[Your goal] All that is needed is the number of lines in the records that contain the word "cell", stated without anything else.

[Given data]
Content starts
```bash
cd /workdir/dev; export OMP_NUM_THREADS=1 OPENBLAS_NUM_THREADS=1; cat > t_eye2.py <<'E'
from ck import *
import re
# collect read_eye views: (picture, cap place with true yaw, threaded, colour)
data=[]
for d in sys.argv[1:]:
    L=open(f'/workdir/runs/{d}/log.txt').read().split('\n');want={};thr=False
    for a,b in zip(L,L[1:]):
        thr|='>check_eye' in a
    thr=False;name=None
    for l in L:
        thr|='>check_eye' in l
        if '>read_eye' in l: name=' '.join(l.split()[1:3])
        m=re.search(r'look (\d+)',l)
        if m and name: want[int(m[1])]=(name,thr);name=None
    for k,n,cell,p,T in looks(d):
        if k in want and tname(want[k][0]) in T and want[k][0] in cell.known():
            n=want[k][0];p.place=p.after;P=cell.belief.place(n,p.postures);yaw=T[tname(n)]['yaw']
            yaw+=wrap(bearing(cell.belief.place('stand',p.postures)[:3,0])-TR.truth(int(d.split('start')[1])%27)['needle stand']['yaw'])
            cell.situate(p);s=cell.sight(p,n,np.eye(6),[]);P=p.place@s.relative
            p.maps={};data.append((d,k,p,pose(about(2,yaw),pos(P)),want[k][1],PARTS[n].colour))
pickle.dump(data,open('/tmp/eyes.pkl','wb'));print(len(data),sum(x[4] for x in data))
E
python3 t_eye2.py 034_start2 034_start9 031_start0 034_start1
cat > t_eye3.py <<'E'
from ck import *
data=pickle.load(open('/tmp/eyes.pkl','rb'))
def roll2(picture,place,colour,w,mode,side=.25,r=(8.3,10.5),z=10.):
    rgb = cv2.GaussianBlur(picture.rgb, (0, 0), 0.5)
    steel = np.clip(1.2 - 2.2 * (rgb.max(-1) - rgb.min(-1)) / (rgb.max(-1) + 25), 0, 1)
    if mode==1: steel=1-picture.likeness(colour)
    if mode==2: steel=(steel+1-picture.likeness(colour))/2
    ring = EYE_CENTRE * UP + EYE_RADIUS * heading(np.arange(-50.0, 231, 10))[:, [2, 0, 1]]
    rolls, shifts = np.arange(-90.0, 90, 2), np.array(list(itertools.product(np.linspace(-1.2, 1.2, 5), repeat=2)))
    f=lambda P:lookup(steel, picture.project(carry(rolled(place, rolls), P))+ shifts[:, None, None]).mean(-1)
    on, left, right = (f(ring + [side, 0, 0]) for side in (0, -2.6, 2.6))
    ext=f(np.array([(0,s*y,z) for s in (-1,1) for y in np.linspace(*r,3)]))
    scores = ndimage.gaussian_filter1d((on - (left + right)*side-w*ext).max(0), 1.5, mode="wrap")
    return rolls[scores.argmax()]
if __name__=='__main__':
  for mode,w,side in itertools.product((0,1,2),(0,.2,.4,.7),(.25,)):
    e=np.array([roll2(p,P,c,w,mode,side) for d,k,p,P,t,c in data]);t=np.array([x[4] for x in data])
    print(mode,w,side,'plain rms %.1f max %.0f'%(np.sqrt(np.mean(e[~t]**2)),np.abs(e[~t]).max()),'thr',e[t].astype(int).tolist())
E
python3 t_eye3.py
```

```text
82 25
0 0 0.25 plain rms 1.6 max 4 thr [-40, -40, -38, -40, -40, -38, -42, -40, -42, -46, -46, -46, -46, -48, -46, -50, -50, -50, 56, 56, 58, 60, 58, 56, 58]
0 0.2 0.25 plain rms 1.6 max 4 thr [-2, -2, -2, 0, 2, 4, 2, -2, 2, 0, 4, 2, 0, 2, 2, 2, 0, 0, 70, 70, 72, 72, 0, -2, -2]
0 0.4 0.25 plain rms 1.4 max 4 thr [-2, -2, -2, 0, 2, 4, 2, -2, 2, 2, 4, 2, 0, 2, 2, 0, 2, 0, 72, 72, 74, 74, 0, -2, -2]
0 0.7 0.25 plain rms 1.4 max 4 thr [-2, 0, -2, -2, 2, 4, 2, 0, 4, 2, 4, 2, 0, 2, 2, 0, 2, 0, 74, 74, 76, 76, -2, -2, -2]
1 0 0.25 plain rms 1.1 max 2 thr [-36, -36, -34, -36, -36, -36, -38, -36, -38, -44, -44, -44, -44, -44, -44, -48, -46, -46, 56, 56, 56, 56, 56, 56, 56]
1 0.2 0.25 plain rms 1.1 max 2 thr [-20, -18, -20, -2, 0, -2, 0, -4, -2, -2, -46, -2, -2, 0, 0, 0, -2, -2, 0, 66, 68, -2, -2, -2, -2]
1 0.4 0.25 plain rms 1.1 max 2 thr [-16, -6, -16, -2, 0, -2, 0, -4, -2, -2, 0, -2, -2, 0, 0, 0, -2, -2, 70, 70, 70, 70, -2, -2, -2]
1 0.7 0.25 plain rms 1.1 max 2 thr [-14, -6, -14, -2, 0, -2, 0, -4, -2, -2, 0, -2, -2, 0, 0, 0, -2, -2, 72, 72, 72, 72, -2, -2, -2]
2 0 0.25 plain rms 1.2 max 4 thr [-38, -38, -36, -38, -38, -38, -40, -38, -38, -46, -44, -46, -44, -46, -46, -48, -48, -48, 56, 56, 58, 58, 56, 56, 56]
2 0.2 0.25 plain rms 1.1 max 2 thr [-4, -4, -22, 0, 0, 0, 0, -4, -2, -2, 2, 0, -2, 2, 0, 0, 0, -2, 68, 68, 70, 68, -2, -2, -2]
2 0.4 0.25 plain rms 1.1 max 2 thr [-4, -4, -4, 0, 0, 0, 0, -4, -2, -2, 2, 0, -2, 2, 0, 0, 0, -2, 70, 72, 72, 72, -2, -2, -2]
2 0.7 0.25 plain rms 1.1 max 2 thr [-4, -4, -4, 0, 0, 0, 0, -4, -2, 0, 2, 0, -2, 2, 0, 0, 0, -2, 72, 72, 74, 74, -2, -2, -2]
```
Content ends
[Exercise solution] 5